What is Multiparametric MRI?
Multiparametric MRI is one of the latest and most effective tools employed to detect prostate cancer. It supplements ordinary MRI scans with additional imaging in order to provide radiologists with detailed anatomical information about the patient’s prostate gland. If a tumor is detected, multiparametric MRI allows radiologists to measure its size, map its position, determine its stage, estimate its Gleason score, and check whether it has spread beyond the prostate.

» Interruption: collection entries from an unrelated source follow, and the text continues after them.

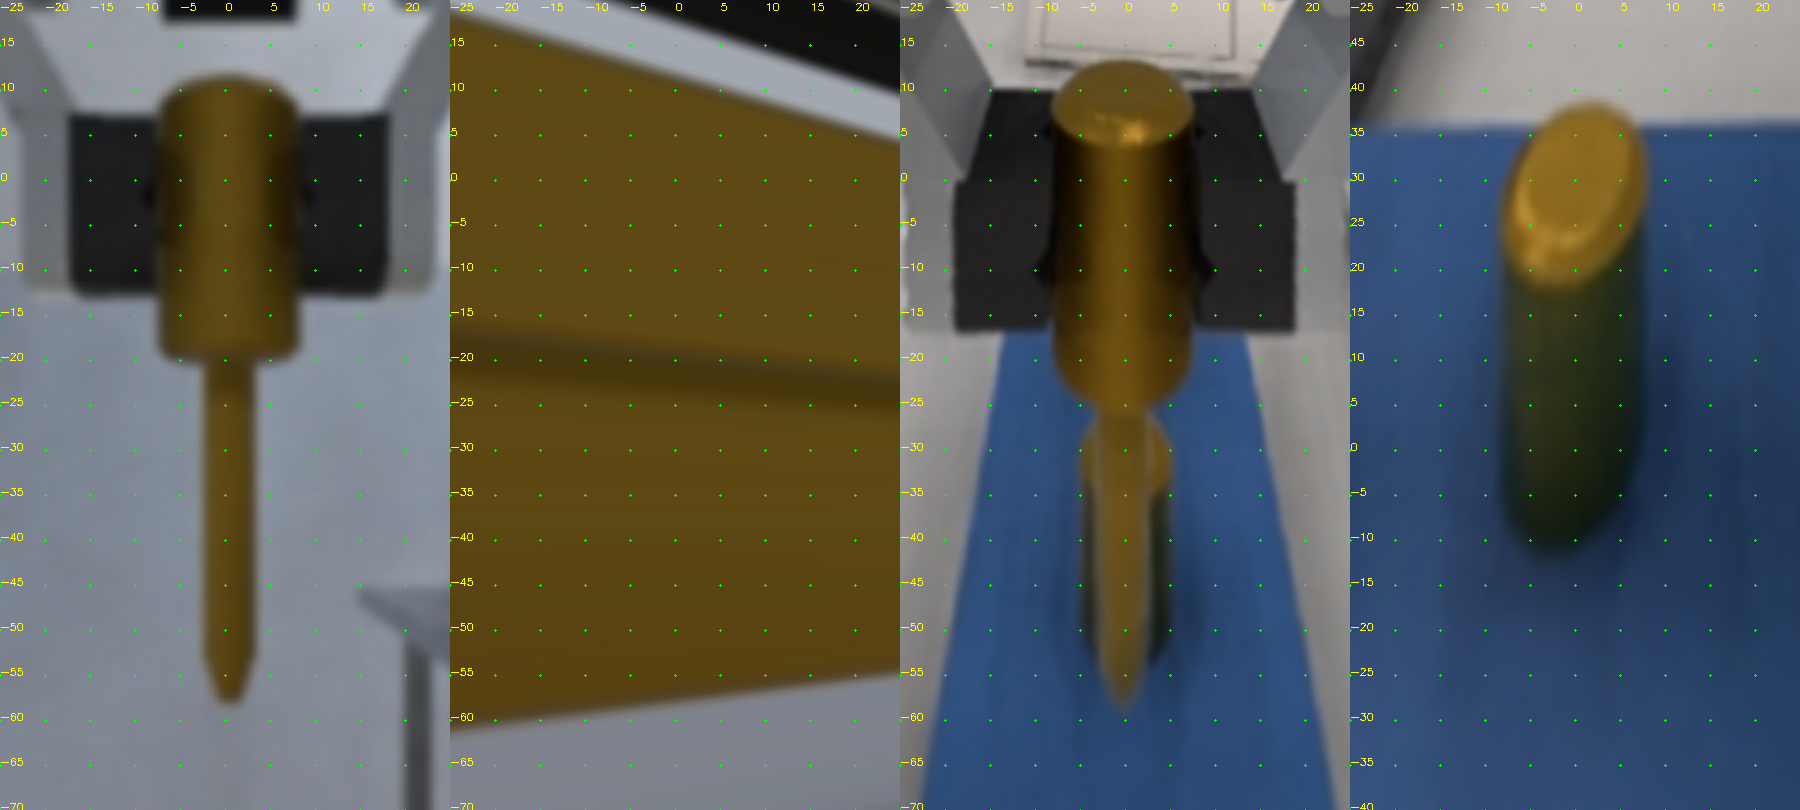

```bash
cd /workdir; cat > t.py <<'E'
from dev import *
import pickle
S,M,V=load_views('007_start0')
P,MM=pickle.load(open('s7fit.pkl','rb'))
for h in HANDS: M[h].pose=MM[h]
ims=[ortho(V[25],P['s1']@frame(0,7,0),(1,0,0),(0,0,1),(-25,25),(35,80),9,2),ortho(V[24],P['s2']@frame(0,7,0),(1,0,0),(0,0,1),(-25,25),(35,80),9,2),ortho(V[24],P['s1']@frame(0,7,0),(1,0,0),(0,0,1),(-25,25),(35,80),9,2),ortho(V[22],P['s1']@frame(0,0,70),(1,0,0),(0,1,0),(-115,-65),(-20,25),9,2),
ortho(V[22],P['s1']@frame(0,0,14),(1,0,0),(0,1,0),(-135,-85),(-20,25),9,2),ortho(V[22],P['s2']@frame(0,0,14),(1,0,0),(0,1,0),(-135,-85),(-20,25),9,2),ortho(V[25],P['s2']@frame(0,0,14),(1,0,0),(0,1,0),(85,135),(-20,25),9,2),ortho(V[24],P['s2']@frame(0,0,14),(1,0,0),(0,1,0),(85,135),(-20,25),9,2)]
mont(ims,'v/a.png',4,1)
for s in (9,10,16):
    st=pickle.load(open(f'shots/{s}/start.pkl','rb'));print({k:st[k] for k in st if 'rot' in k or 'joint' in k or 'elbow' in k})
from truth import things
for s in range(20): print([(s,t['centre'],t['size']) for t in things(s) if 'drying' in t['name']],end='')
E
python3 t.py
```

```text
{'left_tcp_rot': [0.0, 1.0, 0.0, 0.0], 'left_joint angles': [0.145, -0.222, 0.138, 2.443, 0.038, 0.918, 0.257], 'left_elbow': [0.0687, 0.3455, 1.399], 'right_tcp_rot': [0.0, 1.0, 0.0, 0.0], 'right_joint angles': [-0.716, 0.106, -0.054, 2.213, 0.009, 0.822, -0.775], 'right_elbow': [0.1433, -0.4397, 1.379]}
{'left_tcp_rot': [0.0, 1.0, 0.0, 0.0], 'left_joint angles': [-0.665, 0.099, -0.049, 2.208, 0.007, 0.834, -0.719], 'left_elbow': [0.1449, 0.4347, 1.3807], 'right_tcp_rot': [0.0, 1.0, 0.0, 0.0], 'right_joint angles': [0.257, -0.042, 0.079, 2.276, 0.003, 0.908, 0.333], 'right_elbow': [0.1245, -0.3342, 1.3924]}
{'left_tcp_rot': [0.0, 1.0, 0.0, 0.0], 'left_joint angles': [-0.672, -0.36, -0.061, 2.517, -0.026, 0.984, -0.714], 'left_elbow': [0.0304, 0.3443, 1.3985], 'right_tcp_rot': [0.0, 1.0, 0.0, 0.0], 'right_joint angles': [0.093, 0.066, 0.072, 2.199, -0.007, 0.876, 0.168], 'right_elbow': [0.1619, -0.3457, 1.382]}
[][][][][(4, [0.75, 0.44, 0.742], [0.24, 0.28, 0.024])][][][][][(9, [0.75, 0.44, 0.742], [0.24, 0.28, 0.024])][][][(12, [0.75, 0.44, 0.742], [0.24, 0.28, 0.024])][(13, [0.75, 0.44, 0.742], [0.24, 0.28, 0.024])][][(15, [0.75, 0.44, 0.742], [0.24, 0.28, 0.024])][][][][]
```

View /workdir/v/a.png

Multiparametric MRI Imaging Sequence
A multiparametric imaging sequence is comprised of three separate imaging techniques: T2-weighted MRI, diffusion-weighted MRI, and dynamic contrast-enhanced MRI.
T2-weighted MRI has been described as the “workhorse” of multiparametric MRI.2 A standard MRI creates 3D images by manipulating water molecules in human tissue, using magnetic fields and radio pulses. By altering the length of the pulse, radiologists can highlight certain types of tissue in the human body. A T2 pulse is especially beneficial at imaging cancerous tissue because of differences in water content.
T2-weighted MRI lets doctors examine all the anatomical zones within the prostate: the peripheral zone (closest to the rectum), the transitional zone (around the urethra), and the central zone (around the ejaculatory ducts). Tumors in the peripheral zone are easiest to spot – they show up as dark spots against a bright background – while cancers in the transitional zone are more difficult to see. On T2-weighted images, they are like dark, smudged charcoal.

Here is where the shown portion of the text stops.